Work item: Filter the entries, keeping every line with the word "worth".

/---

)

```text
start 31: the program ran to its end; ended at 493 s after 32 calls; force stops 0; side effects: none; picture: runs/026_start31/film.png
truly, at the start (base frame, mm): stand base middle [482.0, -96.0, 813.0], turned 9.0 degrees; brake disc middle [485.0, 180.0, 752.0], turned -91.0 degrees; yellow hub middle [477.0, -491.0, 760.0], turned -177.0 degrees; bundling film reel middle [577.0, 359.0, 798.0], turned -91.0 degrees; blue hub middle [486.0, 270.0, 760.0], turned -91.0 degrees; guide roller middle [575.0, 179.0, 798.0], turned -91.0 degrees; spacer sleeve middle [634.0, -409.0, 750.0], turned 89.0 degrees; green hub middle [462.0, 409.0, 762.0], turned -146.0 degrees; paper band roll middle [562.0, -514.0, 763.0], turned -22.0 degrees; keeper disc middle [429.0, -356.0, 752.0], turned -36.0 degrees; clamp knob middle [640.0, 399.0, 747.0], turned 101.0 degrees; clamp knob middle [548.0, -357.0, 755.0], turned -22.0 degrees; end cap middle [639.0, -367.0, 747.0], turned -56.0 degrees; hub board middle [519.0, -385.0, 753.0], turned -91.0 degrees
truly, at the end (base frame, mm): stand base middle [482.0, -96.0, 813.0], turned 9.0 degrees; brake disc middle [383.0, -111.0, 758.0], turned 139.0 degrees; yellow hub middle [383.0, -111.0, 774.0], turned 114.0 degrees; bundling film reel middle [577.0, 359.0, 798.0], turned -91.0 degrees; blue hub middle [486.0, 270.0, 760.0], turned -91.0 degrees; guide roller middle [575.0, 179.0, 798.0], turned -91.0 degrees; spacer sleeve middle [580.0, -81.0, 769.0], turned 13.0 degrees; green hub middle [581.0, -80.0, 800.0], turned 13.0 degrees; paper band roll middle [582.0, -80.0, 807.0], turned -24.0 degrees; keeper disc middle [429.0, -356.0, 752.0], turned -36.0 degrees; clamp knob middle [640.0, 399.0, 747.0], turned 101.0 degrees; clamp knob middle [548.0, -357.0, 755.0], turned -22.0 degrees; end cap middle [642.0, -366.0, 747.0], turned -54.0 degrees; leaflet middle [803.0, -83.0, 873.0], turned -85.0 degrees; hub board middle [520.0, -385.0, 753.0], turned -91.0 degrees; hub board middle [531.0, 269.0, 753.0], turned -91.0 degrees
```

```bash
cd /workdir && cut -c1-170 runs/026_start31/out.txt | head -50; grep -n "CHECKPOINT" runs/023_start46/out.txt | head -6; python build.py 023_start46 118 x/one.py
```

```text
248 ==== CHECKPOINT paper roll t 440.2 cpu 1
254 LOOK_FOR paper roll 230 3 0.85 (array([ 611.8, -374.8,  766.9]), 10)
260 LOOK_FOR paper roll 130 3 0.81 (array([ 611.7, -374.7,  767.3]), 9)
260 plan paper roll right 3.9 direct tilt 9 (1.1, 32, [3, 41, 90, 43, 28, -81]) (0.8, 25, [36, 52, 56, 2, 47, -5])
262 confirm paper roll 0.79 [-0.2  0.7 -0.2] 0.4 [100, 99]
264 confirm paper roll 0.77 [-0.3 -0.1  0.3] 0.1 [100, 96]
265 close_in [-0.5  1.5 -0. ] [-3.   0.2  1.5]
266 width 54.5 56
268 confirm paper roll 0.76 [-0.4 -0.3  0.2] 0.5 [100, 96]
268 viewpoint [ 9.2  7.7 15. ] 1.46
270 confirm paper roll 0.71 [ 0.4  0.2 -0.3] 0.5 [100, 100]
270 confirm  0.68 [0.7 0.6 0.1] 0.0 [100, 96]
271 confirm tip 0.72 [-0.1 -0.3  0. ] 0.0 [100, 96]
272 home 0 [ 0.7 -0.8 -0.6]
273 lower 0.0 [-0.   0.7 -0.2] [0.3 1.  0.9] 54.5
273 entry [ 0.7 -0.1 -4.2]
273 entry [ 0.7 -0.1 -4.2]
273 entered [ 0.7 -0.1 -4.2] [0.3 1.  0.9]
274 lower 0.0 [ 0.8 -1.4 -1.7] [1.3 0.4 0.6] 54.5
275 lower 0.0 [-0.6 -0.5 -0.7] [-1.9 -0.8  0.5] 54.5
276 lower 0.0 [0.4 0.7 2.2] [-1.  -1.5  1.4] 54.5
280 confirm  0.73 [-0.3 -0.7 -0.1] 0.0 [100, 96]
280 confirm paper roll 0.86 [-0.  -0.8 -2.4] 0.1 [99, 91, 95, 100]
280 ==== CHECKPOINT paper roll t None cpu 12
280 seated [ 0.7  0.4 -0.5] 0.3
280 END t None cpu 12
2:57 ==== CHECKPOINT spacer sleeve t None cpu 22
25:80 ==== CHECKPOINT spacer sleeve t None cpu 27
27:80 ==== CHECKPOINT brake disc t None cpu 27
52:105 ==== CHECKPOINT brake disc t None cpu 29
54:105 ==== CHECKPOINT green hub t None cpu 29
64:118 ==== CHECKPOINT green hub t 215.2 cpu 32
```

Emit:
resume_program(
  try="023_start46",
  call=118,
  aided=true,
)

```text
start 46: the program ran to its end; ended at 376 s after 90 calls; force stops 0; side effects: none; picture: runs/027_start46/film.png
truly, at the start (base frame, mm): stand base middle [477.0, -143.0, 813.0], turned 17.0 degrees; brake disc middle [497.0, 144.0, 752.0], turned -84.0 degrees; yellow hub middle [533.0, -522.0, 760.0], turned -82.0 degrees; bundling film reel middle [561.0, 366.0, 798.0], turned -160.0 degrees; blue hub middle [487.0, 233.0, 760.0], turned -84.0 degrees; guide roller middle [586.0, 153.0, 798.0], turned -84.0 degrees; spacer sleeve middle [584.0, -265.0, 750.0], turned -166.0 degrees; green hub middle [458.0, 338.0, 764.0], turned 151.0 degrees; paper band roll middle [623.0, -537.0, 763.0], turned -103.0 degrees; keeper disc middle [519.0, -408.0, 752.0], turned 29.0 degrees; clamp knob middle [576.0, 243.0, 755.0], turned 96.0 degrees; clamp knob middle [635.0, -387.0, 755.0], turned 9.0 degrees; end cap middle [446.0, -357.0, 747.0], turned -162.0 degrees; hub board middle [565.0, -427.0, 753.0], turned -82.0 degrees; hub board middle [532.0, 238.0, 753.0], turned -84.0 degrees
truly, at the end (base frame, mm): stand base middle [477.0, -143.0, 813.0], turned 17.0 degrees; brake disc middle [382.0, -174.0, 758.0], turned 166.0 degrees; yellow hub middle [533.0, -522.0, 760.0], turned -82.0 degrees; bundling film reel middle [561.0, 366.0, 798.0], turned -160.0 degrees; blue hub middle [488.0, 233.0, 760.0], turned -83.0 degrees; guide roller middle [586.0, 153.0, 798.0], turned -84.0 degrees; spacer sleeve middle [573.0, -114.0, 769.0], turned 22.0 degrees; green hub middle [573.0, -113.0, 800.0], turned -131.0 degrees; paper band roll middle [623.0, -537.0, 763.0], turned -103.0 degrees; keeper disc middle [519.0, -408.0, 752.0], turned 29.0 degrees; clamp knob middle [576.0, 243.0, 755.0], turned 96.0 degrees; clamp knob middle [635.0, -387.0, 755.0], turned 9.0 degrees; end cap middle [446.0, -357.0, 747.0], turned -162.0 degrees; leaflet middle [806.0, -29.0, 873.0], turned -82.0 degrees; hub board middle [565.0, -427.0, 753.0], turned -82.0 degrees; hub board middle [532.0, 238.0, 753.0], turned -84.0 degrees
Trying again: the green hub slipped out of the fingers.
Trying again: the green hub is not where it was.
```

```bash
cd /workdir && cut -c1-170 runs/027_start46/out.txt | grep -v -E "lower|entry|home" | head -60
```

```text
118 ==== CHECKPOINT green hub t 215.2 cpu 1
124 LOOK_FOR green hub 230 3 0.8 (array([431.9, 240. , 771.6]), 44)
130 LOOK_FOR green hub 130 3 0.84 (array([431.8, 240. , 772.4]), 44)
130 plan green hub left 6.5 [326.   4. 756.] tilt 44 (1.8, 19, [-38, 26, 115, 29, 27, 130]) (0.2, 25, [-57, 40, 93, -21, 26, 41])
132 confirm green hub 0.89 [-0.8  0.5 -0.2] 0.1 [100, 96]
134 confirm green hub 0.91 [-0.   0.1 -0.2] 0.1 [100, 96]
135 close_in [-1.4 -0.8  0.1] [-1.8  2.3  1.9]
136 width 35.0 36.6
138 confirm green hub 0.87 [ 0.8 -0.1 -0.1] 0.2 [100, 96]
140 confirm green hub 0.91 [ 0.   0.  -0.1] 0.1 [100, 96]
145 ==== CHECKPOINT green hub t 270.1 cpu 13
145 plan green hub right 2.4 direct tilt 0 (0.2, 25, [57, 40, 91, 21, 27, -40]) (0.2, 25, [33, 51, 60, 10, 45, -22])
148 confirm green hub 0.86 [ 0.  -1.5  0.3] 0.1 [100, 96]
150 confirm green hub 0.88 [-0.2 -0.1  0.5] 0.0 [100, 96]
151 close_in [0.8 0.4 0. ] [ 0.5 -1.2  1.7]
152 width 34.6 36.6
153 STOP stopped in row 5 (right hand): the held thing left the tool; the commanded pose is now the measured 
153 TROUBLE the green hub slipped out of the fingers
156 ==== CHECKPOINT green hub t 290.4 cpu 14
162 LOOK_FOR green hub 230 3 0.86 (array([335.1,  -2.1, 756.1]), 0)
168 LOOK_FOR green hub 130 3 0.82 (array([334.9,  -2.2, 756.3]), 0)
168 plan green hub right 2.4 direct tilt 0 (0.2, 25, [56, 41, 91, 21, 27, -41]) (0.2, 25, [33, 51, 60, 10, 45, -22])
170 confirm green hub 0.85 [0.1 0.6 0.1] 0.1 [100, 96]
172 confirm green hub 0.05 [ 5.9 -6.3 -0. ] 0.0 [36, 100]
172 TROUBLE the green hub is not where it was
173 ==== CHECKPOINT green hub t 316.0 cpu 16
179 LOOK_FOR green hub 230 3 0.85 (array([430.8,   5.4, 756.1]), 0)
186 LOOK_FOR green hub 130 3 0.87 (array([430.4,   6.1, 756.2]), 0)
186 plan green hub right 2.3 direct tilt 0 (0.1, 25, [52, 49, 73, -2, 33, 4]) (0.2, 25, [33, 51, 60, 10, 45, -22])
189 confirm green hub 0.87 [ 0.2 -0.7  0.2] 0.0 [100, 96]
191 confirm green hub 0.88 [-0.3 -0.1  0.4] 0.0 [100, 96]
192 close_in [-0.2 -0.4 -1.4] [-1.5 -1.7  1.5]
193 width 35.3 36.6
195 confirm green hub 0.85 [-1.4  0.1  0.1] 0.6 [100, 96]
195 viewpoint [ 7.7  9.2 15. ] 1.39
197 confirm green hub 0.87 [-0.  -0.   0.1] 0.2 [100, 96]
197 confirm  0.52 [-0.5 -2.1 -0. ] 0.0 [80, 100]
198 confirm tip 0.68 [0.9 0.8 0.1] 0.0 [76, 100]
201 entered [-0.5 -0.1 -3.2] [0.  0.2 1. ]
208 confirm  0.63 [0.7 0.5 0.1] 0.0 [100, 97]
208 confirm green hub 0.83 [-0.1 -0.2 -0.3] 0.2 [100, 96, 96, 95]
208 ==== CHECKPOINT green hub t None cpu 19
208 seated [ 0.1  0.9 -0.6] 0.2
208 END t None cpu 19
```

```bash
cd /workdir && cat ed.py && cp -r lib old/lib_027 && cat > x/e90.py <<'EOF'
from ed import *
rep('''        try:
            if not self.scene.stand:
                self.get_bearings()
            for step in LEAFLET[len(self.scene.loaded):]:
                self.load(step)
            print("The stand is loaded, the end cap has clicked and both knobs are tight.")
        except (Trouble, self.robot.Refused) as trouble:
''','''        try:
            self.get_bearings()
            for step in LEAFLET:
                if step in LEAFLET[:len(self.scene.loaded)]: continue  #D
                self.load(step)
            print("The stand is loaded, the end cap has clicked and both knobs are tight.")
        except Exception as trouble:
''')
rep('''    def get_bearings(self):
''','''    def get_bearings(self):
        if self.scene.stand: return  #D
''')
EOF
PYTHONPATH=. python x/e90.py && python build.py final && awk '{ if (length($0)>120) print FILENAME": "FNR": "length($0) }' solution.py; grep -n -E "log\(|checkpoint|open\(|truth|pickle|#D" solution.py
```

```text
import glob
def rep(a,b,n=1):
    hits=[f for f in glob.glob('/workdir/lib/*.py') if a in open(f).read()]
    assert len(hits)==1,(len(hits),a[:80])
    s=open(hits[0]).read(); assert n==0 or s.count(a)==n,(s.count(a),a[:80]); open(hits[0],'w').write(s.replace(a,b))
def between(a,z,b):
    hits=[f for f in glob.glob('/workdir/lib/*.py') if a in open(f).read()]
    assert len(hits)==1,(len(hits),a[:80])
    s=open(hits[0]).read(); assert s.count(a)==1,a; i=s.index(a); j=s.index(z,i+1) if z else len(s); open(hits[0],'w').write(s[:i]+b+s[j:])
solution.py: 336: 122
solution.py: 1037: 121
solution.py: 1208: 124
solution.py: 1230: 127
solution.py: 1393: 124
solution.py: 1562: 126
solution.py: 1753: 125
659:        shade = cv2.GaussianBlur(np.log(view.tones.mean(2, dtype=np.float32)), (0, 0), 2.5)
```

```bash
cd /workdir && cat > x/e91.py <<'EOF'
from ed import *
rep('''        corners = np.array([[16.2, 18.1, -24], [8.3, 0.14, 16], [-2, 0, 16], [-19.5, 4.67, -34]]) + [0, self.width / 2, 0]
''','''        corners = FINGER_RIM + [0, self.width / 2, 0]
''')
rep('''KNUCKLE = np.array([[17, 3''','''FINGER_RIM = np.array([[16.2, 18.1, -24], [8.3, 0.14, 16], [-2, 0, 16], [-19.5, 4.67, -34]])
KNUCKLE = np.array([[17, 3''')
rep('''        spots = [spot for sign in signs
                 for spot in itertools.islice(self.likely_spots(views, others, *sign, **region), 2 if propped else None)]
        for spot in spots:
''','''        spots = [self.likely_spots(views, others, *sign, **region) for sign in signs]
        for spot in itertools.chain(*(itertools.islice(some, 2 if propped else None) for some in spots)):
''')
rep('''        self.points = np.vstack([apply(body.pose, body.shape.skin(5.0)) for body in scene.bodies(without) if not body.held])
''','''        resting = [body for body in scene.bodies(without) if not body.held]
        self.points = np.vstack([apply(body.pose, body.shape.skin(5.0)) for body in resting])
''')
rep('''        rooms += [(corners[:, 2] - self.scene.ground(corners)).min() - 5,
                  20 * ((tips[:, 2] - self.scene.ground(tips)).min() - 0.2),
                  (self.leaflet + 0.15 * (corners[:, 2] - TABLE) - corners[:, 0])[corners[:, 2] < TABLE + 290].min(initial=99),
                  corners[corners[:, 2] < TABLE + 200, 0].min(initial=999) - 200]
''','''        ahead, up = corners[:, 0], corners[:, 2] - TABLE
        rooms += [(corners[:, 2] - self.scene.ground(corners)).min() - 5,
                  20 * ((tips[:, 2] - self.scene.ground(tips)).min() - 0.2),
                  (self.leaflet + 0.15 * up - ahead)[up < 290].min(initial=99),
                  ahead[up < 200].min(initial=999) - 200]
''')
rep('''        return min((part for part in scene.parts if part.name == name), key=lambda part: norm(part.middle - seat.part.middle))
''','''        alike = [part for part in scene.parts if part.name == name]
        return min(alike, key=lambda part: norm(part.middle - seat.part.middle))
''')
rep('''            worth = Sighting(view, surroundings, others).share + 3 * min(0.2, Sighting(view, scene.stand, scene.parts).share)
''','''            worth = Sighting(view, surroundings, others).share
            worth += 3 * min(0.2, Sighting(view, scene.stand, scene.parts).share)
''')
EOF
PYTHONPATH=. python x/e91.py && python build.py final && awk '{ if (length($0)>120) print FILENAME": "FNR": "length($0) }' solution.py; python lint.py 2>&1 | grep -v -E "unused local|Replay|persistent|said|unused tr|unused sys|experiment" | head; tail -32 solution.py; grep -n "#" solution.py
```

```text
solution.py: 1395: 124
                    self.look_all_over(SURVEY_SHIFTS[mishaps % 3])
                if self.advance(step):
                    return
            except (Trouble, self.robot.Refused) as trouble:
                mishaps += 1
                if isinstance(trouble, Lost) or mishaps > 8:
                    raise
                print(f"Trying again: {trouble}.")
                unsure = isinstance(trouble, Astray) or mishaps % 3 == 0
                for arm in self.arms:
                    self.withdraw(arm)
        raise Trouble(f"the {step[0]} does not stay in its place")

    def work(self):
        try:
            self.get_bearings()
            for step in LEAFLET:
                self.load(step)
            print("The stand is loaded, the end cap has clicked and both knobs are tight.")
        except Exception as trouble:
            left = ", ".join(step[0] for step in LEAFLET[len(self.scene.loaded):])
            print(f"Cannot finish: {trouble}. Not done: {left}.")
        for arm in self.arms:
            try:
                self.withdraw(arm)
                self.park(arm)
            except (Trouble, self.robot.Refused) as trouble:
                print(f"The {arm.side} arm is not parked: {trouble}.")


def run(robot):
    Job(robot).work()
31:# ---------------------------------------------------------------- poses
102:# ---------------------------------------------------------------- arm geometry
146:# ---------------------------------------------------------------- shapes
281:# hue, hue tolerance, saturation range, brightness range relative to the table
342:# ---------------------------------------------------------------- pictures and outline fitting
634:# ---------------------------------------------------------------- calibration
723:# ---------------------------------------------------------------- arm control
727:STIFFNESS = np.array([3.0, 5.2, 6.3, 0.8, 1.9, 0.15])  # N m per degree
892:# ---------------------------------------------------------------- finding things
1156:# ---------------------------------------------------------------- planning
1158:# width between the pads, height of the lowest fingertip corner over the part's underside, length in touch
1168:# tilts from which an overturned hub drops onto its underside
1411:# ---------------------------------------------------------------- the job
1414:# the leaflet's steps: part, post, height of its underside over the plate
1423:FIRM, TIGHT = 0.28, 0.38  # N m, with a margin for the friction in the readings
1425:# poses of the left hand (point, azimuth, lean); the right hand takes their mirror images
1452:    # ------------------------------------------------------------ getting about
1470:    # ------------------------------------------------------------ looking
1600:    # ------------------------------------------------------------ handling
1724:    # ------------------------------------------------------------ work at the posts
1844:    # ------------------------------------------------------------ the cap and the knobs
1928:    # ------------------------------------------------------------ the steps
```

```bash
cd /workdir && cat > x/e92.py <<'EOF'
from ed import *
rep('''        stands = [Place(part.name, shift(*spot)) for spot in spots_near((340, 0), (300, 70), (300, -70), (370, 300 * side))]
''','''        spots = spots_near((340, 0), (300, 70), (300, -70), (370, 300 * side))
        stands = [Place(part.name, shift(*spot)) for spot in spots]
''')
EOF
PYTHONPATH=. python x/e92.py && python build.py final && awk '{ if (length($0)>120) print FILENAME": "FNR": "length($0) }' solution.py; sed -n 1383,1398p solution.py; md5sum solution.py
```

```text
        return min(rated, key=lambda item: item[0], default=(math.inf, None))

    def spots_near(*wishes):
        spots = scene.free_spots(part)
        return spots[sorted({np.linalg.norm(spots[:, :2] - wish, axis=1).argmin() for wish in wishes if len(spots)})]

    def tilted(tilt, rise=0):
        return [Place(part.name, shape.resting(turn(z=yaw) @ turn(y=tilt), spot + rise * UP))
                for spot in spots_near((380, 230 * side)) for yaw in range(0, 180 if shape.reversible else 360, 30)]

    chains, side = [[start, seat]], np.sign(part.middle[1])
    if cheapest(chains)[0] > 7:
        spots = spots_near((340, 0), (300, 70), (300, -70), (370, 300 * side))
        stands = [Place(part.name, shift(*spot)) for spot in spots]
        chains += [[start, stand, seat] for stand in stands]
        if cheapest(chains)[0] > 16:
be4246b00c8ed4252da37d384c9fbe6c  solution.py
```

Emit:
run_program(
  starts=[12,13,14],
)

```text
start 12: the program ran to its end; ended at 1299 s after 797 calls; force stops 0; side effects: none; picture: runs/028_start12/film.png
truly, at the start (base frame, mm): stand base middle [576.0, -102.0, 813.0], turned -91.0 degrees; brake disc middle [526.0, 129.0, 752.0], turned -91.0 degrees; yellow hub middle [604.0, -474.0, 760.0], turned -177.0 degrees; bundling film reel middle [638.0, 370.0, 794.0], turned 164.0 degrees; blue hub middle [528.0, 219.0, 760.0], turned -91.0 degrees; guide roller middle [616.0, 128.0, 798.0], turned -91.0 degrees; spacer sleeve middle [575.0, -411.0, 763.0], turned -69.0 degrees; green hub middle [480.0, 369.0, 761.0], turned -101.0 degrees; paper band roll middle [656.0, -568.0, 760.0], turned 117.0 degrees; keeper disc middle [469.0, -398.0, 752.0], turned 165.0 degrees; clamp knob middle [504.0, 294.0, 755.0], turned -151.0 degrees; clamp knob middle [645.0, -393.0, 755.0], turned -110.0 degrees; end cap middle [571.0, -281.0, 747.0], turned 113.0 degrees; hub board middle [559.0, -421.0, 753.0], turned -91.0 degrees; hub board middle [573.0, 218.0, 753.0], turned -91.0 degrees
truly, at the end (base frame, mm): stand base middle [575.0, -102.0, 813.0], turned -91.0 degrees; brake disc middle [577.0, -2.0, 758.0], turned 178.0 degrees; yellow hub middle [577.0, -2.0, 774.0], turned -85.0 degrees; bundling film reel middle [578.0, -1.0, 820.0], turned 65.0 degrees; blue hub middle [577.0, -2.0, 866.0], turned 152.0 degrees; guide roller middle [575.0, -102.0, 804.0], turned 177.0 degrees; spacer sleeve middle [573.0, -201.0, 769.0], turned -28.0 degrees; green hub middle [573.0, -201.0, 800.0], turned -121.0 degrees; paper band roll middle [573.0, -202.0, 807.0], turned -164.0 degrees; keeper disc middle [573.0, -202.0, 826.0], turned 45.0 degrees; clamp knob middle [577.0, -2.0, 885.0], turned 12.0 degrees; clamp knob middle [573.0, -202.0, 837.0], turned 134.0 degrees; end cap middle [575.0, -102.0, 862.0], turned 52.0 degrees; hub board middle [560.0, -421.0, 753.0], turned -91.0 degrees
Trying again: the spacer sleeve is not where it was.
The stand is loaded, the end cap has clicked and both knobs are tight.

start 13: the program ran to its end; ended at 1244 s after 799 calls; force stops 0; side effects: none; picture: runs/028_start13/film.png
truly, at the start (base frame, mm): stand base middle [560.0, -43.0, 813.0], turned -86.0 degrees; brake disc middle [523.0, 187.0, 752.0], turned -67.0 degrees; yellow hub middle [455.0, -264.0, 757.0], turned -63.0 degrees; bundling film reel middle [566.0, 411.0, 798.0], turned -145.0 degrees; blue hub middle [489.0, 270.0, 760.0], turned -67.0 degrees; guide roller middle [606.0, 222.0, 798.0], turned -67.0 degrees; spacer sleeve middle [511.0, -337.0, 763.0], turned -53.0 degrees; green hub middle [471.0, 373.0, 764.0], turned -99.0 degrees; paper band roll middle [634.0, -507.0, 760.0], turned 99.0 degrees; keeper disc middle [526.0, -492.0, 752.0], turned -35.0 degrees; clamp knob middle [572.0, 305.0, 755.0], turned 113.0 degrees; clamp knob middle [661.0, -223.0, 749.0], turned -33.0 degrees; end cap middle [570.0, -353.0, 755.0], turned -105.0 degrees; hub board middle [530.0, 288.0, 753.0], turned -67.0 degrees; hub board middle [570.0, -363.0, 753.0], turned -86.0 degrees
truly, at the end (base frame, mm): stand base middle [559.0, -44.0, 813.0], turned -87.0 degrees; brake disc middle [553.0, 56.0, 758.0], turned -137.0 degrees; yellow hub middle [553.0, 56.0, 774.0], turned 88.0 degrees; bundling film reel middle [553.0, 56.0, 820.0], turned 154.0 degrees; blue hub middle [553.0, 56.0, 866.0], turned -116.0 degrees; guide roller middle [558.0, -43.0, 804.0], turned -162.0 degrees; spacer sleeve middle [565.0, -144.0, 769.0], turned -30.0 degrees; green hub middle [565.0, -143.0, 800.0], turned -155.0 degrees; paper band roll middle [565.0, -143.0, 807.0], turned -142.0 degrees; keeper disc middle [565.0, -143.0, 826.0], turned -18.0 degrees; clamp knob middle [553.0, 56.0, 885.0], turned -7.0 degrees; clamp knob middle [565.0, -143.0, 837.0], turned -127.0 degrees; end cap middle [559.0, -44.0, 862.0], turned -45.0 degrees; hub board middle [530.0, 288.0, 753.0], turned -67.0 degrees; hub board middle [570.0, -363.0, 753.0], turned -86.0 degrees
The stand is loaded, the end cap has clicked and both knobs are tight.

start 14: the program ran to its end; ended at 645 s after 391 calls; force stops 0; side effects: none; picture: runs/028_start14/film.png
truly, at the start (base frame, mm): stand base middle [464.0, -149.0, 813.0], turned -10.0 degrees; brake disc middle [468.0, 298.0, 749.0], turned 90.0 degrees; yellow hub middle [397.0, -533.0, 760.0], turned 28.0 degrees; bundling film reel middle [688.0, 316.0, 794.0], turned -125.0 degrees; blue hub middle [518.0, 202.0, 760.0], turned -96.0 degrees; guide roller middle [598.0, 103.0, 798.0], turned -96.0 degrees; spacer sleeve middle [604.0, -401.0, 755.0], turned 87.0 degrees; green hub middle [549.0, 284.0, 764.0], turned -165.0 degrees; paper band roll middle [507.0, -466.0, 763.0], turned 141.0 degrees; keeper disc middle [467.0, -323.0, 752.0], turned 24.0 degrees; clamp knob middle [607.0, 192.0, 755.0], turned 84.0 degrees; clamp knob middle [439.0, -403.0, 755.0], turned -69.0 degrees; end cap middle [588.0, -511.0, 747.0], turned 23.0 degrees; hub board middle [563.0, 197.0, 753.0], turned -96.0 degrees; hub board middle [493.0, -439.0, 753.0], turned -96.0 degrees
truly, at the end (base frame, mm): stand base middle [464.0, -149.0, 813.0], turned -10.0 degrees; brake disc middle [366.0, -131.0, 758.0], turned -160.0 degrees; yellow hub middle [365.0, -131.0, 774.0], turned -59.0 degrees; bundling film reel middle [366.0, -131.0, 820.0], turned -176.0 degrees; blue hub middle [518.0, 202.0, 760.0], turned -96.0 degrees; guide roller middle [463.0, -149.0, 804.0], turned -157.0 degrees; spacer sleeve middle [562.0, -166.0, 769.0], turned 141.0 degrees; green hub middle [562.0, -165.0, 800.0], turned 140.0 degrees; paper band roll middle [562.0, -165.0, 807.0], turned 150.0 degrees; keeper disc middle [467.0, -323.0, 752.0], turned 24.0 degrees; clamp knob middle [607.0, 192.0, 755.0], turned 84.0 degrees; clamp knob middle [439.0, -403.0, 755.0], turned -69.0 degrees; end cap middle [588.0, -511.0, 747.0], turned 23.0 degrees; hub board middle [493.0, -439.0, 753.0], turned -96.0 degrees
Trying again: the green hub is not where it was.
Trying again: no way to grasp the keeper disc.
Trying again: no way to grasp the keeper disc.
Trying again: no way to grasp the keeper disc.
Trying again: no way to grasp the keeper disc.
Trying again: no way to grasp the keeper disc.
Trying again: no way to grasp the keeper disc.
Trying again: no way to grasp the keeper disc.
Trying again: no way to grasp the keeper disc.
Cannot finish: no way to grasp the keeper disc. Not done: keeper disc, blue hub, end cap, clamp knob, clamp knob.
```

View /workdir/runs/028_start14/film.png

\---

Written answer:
rep('''            worth = Sighting(view, surroundings, others).share + 3 * min(0.2, Sighting(view, scene.stand, scene.parts).share)
''','''            worth = Sighting(view, surroundings, others).share
            worth += 3 * min(0.2, Sighting(view, scene.stand, scene.parts).share)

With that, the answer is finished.